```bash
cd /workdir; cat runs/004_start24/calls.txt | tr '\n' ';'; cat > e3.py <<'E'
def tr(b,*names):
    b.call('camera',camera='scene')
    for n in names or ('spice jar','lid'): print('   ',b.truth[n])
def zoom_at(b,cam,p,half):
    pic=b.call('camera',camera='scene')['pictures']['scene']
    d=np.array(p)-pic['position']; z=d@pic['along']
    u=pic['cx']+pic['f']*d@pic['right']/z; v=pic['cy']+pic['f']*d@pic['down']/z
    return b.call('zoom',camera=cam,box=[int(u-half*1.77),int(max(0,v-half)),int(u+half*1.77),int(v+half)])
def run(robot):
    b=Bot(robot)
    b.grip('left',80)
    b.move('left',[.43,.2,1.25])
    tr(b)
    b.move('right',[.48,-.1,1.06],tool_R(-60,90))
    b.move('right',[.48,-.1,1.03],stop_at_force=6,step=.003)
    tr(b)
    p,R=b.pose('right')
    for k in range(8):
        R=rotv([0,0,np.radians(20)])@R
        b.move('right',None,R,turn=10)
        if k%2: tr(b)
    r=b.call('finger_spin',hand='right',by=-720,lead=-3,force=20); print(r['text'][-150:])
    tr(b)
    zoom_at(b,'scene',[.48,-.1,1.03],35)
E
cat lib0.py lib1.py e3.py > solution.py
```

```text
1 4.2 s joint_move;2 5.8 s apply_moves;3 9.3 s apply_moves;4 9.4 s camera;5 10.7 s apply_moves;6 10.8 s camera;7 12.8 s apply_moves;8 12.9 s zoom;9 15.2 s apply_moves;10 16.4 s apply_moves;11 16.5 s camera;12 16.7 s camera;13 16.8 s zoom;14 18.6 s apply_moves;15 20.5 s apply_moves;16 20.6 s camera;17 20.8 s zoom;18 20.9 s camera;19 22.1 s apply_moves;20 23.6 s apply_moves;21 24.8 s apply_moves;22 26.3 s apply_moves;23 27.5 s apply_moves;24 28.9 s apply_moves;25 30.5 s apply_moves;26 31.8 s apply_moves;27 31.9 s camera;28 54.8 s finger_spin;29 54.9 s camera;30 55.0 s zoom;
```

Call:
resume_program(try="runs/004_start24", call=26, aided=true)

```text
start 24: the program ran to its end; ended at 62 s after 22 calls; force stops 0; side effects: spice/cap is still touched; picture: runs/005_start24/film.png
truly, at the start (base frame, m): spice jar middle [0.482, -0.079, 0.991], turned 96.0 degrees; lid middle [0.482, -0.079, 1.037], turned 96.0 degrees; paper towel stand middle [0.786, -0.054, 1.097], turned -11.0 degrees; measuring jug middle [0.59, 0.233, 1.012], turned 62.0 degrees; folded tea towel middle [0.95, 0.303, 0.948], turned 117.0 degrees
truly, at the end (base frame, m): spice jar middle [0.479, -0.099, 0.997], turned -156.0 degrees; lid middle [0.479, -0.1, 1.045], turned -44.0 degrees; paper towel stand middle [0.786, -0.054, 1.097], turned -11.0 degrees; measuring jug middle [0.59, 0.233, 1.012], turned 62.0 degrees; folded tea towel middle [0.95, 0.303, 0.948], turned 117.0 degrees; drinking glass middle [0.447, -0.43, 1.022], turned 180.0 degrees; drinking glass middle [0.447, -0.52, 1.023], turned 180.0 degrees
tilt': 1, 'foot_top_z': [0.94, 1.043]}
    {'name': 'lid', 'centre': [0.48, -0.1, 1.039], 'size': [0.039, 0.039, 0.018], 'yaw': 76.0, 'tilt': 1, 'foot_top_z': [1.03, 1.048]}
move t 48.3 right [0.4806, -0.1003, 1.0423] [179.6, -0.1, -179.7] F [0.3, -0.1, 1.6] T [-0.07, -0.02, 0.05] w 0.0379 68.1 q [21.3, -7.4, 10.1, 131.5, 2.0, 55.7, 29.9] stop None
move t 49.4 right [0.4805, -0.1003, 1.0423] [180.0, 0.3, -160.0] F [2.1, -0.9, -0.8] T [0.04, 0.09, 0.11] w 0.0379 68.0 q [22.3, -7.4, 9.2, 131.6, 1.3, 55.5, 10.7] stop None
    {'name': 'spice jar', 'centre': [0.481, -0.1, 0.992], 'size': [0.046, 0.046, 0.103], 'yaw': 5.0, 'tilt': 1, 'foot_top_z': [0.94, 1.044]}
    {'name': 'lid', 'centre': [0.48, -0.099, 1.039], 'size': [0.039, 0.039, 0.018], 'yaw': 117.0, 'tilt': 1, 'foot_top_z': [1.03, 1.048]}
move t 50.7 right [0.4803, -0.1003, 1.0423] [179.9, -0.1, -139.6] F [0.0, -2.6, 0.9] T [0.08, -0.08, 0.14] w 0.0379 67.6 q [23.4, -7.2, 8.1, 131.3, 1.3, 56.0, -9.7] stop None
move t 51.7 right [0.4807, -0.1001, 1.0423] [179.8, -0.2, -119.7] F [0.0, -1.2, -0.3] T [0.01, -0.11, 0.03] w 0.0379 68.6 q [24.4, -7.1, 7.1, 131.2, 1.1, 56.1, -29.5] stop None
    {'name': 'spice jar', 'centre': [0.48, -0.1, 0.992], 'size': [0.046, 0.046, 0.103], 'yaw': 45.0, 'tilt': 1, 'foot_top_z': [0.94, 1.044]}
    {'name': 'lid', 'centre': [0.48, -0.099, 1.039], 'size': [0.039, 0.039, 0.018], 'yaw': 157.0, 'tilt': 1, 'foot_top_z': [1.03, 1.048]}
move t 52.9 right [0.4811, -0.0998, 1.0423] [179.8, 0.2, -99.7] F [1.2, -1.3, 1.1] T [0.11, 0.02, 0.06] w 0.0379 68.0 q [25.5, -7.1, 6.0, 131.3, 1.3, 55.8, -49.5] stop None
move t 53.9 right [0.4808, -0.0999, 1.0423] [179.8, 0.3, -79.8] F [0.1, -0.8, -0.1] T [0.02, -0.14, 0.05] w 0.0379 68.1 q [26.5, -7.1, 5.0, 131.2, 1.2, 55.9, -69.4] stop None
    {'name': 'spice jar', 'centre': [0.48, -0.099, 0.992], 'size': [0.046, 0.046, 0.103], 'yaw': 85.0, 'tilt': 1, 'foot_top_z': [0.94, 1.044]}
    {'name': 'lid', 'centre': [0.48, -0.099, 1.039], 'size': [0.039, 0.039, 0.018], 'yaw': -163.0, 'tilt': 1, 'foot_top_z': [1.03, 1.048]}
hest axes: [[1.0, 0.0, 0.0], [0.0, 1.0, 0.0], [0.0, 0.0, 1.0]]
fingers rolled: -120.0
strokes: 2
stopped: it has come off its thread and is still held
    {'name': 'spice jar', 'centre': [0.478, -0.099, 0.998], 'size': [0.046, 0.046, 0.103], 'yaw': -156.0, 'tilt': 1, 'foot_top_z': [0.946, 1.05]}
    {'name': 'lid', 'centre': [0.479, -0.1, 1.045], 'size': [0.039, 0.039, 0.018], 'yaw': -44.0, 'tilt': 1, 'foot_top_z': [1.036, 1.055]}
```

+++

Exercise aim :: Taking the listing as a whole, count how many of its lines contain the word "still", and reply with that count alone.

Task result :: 2